Ellen van Wolde is a Biblical scholar and researches the Hebrew Bible in the context of the Ancient Near East. Her focus is on ideas about the beginning of the universe, about God and about people. She investigates these concepts through language and text research in close connection with the culture and cognition (the mental processes) of people in the Ancient Near East. In doing so, she strives to uncover the thought processes and language use of people in the time, place, and culture in which the texts originated. Her insights are captured in her monograph Reframing Biblical Studies.

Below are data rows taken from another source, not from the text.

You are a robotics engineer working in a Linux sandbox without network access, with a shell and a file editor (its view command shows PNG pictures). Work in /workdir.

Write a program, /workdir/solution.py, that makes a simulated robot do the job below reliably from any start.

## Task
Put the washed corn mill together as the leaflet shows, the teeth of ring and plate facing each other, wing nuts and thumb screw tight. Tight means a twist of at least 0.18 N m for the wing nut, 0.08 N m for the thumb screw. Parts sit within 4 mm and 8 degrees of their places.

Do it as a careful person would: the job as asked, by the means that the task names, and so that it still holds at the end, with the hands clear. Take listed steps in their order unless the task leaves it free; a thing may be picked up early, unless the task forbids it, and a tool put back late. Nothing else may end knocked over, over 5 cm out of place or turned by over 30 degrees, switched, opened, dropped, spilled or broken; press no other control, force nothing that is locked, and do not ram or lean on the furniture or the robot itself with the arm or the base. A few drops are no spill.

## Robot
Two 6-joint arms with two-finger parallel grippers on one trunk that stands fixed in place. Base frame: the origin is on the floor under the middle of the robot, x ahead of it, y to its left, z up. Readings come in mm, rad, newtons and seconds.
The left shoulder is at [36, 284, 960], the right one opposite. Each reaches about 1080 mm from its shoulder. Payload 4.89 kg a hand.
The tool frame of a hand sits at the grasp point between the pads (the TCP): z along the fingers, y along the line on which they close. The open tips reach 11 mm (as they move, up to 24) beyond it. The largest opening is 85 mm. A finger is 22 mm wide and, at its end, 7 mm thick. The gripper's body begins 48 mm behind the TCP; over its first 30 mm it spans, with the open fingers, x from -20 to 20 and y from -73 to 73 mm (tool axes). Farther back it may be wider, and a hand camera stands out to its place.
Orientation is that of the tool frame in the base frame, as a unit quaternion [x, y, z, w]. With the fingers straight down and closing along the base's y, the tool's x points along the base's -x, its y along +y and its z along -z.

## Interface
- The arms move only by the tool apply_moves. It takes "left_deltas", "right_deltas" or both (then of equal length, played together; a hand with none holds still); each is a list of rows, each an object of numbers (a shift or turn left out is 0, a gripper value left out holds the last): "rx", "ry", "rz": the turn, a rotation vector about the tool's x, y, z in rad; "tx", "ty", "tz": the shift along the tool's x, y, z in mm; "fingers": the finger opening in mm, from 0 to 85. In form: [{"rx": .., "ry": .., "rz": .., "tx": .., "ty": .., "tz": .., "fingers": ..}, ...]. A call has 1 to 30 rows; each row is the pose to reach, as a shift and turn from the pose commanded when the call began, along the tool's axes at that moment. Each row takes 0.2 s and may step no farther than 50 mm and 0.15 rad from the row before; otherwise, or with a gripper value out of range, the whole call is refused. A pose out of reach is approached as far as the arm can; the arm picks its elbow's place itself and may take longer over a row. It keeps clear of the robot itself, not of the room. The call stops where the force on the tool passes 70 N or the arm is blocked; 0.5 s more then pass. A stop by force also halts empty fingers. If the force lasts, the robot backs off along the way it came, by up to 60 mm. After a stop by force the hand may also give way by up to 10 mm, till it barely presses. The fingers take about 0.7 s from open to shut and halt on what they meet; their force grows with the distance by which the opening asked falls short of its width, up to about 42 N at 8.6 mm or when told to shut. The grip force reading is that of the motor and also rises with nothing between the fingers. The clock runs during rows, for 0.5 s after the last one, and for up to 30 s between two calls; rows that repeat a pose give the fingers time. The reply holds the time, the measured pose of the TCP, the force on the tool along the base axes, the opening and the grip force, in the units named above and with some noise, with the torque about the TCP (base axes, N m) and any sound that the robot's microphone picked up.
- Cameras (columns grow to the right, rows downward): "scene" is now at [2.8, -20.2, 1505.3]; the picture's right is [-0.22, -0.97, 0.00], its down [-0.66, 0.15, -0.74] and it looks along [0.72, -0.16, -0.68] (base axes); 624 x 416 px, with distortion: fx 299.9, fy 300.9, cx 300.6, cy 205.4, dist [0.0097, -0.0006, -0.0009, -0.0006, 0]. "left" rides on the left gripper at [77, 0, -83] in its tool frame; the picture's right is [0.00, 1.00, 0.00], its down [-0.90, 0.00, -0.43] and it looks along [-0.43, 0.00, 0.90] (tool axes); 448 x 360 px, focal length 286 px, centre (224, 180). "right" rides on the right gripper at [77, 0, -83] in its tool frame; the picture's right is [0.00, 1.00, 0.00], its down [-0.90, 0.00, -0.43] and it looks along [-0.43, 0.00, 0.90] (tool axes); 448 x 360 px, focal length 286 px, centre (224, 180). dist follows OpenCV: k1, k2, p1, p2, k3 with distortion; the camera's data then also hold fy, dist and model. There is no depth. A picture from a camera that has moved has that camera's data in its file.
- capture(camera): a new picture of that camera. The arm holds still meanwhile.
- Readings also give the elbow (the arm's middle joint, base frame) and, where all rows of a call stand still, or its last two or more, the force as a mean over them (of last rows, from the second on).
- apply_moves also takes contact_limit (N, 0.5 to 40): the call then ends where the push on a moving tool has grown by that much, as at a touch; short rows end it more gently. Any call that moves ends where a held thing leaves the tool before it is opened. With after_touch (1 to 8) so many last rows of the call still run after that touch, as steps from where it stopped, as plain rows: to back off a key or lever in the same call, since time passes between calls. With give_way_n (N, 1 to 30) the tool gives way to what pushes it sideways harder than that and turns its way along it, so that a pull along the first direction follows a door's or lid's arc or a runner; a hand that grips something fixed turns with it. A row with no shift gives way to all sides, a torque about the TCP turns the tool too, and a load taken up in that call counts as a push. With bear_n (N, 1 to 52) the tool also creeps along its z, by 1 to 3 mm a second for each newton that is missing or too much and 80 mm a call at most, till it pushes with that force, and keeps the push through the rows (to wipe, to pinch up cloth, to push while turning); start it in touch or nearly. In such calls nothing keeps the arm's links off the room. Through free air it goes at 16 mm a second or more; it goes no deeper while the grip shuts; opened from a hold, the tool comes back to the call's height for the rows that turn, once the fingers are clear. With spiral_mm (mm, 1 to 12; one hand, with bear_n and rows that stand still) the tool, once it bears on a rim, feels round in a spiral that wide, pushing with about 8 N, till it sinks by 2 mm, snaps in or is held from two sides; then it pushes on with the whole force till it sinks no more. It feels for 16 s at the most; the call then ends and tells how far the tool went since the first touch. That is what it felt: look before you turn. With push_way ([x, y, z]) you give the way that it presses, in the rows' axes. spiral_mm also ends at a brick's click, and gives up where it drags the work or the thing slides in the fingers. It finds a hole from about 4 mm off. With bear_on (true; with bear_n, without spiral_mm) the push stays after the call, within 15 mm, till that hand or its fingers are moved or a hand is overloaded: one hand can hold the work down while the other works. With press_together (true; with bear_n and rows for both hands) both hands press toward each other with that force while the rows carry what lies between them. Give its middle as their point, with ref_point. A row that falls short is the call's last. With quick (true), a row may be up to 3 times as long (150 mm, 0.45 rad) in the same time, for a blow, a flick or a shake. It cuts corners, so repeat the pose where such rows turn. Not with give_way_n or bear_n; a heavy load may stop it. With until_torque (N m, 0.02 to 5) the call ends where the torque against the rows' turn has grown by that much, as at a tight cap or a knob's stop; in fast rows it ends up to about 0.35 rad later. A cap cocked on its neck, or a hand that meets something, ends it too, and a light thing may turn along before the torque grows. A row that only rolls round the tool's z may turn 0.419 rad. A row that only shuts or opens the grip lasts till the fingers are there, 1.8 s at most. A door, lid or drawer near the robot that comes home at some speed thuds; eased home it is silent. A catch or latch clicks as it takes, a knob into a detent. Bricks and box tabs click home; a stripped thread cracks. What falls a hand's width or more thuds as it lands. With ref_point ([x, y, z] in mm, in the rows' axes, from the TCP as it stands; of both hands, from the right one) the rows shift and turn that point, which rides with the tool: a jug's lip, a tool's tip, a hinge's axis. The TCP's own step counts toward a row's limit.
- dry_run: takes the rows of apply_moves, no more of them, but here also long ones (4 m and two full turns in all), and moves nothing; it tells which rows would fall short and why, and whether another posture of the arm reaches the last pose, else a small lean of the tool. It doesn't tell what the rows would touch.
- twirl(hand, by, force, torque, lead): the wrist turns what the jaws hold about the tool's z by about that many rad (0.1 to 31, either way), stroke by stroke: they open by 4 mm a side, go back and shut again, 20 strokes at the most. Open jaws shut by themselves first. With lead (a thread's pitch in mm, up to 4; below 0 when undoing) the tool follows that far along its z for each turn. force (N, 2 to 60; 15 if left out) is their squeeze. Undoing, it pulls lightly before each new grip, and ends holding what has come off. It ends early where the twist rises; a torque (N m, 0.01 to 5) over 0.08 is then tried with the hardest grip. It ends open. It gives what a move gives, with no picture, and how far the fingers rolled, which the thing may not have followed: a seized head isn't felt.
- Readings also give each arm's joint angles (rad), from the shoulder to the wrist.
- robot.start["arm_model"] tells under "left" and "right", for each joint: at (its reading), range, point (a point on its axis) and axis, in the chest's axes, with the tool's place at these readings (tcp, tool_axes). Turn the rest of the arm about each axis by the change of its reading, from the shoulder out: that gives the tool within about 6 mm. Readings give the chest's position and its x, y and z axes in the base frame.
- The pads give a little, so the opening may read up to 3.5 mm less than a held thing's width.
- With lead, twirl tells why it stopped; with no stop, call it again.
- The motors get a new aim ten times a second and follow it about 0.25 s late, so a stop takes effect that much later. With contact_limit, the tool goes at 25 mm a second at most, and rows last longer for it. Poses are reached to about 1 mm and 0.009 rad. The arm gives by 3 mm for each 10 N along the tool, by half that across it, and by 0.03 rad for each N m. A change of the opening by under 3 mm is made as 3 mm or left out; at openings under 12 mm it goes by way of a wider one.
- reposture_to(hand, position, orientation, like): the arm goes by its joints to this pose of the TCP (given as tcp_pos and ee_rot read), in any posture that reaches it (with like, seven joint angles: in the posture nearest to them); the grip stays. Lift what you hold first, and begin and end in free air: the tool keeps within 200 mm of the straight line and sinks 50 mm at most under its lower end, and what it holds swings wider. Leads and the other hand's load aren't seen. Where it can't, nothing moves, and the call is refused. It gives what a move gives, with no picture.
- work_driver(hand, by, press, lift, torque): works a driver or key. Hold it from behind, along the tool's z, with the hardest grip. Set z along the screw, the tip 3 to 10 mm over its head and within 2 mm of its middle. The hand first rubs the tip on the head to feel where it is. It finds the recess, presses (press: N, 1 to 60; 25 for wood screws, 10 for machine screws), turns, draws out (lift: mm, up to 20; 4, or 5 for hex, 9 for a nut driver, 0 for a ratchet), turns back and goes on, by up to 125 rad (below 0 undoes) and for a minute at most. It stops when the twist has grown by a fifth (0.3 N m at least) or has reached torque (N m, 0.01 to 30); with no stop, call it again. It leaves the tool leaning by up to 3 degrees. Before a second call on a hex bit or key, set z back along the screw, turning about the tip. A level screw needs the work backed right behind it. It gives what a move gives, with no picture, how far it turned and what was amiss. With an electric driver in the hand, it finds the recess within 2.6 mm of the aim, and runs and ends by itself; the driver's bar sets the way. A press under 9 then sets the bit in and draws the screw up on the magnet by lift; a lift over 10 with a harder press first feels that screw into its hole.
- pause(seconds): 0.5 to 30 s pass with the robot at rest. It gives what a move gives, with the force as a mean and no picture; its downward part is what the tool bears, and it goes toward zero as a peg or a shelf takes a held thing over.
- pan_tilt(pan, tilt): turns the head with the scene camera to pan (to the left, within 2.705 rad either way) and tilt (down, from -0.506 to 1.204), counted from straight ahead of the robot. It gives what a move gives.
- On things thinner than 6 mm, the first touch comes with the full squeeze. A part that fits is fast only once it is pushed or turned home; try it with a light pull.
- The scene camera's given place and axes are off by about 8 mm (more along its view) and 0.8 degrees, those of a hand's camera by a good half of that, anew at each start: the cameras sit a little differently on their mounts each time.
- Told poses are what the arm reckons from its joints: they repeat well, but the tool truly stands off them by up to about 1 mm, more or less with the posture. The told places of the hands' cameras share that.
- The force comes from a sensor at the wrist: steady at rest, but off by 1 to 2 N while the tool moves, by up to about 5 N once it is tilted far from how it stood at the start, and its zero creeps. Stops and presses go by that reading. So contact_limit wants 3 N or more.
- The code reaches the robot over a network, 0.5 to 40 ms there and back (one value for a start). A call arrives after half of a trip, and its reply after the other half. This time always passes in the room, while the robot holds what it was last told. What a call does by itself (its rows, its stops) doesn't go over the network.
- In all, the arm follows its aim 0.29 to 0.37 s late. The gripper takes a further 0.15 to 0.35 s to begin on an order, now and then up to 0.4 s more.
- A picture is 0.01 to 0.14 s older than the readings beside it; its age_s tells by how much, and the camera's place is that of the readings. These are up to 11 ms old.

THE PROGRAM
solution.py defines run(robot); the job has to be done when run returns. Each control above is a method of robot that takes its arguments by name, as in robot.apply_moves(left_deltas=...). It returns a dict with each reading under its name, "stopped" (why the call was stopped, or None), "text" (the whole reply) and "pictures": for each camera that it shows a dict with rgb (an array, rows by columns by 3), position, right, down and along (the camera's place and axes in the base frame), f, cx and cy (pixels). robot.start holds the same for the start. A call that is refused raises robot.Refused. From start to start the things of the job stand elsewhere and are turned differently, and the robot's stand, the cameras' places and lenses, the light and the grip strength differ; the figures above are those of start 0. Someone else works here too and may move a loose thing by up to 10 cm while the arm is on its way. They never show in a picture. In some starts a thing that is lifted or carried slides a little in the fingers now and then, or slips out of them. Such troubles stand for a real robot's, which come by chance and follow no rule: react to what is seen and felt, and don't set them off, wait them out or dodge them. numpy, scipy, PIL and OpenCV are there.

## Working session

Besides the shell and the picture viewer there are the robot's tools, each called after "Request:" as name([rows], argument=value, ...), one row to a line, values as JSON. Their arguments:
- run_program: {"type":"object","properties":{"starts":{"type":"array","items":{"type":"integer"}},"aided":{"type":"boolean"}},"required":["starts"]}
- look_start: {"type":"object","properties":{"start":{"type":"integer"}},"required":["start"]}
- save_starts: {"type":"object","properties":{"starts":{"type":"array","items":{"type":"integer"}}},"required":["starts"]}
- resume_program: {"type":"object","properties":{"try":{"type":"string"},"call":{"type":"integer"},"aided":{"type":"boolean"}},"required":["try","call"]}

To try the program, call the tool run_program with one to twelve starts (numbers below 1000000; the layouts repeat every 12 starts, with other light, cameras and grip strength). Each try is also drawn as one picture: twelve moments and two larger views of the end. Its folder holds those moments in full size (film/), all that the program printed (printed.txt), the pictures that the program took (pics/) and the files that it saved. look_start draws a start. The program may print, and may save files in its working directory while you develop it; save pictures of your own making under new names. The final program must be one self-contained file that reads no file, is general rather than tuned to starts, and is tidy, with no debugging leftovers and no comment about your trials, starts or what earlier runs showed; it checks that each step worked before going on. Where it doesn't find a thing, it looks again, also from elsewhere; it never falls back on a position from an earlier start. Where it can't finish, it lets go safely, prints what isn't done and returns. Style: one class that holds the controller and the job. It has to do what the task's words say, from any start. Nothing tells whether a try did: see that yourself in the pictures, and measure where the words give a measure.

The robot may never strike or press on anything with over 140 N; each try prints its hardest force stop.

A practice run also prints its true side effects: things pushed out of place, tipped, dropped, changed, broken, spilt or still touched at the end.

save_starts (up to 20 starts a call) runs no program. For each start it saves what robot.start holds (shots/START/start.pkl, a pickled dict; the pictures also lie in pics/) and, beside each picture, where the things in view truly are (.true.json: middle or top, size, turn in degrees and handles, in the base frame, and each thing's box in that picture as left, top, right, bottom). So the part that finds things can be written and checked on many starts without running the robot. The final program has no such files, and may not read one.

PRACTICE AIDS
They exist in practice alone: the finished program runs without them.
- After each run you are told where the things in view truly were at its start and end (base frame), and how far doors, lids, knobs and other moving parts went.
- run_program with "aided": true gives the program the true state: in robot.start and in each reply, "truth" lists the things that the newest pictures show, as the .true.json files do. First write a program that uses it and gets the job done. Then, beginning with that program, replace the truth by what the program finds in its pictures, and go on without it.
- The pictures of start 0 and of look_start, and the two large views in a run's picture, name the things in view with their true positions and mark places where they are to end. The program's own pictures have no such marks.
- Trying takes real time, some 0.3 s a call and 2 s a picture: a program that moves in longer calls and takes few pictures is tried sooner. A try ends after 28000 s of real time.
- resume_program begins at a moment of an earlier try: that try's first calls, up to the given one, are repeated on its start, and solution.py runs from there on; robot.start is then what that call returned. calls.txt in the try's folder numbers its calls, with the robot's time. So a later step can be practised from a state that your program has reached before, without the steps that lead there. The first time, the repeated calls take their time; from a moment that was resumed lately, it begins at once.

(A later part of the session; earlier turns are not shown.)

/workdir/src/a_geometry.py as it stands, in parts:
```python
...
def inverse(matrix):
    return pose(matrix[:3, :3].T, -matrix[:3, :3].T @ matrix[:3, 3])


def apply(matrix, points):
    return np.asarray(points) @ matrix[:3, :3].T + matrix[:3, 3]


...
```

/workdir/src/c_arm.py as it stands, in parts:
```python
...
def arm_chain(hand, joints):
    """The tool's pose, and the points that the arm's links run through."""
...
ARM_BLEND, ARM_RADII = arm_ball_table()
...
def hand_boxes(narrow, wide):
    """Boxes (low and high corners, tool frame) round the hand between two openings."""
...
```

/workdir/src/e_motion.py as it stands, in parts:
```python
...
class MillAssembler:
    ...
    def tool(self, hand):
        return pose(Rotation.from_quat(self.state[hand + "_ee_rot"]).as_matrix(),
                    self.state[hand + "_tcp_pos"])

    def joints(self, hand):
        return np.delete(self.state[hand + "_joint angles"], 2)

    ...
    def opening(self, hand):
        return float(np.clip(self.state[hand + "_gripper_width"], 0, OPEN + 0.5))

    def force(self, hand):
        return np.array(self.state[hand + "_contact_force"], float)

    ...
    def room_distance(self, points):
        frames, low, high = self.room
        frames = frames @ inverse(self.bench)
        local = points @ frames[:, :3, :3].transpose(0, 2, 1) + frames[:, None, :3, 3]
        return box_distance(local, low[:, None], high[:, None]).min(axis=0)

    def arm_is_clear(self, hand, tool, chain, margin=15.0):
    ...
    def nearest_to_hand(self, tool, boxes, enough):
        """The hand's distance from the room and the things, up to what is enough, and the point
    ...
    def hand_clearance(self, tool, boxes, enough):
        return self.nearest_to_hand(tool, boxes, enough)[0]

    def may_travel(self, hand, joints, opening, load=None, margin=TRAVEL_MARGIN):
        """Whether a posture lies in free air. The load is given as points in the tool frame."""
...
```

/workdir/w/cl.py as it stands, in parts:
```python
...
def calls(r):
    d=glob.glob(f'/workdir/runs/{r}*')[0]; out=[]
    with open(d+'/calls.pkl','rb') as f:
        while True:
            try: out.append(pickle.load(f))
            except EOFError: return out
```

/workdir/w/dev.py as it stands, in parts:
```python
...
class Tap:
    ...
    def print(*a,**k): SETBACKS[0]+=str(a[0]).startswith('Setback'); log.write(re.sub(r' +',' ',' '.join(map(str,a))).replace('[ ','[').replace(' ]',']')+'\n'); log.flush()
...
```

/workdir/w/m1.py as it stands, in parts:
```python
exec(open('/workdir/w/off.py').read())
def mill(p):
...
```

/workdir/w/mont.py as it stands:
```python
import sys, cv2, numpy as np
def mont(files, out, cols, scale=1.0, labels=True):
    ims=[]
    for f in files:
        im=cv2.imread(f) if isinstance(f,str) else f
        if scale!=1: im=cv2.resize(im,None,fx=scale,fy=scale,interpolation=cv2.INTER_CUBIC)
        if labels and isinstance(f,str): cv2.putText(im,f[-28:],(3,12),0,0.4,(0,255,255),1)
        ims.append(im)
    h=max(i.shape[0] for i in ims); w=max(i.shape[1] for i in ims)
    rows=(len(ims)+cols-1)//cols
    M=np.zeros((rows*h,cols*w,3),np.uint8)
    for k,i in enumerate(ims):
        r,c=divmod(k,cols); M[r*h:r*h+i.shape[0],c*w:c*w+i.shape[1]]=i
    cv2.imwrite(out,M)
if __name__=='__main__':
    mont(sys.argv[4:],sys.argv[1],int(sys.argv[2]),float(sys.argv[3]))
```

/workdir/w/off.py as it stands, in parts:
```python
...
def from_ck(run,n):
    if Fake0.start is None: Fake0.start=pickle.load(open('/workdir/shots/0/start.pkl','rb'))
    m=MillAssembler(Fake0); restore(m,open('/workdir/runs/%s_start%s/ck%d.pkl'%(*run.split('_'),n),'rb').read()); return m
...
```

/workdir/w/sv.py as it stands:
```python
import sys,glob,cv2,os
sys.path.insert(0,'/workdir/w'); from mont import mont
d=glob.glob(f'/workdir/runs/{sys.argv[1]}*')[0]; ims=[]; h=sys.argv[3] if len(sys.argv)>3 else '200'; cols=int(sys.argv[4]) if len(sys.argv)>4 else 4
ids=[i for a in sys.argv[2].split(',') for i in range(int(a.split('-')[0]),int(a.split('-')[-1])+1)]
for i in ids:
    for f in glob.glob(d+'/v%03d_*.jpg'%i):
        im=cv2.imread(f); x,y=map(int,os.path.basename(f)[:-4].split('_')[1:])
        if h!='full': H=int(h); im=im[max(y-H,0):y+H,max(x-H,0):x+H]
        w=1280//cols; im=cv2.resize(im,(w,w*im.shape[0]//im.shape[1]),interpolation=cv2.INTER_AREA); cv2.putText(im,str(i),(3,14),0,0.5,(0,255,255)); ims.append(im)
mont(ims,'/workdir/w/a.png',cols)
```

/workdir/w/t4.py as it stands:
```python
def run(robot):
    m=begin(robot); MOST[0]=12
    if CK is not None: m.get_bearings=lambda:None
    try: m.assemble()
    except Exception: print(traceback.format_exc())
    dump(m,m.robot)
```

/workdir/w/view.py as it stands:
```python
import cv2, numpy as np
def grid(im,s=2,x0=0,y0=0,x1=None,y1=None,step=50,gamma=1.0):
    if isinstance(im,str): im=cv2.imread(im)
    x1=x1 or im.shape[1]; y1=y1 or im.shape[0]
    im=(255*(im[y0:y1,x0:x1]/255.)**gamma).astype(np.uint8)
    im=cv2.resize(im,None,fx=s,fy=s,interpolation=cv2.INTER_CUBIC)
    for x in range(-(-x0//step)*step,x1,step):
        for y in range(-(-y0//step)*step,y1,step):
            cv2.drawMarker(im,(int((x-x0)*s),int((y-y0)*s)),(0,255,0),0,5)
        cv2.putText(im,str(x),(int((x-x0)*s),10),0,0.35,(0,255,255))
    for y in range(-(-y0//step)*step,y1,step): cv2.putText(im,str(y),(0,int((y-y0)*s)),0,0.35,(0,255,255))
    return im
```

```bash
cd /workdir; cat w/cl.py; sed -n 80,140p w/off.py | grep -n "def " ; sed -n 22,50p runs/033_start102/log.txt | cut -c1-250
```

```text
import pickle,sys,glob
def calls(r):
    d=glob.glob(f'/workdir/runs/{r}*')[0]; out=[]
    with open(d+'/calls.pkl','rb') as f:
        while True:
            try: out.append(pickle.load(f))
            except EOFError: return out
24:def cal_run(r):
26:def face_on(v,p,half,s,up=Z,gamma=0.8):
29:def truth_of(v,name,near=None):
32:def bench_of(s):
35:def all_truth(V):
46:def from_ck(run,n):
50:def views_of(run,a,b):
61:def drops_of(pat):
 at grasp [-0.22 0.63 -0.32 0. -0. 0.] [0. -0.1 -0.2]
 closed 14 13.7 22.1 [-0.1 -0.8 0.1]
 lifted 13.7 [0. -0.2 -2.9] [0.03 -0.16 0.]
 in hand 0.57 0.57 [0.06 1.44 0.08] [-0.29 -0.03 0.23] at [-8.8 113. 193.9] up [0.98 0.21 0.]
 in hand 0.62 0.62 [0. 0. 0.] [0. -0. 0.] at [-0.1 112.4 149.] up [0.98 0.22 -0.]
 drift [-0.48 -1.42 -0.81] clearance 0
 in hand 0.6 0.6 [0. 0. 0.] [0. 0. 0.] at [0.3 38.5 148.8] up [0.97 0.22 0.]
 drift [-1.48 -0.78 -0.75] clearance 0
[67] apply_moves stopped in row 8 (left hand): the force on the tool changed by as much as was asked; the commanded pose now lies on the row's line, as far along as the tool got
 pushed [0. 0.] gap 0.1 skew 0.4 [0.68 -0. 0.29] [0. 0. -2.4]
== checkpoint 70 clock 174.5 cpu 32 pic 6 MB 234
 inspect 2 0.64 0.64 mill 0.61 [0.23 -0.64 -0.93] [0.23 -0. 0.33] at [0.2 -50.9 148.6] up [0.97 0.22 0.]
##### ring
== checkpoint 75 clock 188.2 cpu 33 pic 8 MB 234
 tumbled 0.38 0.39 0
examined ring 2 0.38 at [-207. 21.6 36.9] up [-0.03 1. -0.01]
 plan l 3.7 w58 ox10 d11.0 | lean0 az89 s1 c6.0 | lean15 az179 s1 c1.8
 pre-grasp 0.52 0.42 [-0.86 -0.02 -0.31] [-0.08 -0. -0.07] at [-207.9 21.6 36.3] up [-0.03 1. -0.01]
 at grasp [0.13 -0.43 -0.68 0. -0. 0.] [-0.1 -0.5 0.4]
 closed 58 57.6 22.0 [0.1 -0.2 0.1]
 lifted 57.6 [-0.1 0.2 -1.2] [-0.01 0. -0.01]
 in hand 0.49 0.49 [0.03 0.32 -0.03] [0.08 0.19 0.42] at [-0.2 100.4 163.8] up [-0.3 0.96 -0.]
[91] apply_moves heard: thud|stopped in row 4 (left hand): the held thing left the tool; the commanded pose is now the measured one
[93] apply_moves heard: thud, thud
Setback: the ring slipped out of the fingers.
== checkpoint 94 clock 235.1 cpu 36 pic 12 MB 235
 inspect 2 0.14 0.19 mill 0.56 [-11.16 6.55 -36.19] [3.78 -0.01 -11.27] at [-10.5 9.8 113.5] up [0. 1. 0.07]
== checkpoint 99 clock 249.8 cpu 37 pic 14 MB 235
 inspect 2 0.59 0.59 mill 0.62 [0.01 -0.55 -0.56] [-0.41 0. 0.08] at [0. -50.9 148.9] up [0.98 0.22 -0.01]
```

When Language and Text Meet Cognition, Culture and Context and in the articles she has published, among others on the first verses of the Bible (the verb ‘bara’), on the flood story and ‘the rainbow’ after the flood, on ‘the Jacob's Ladder’ and on ‘Sodom and Gomorrah’.

== Awards and honours ==
In 2005, Van Wolde was elected a member of the Royal Netherlands Academy of Arts and Sciences (KNAW). In 2006, she was elected a member of the Royal Holland Society of Sciences & Humanities (KHMW). She was nominated and elected a member of Academia Europaea/Academy of Europe in 2013. From 2010 to 2016 she was a member of the General Board of the KNAW. In 2011 she was appointed Knight of the Order of the Netherlands Lion.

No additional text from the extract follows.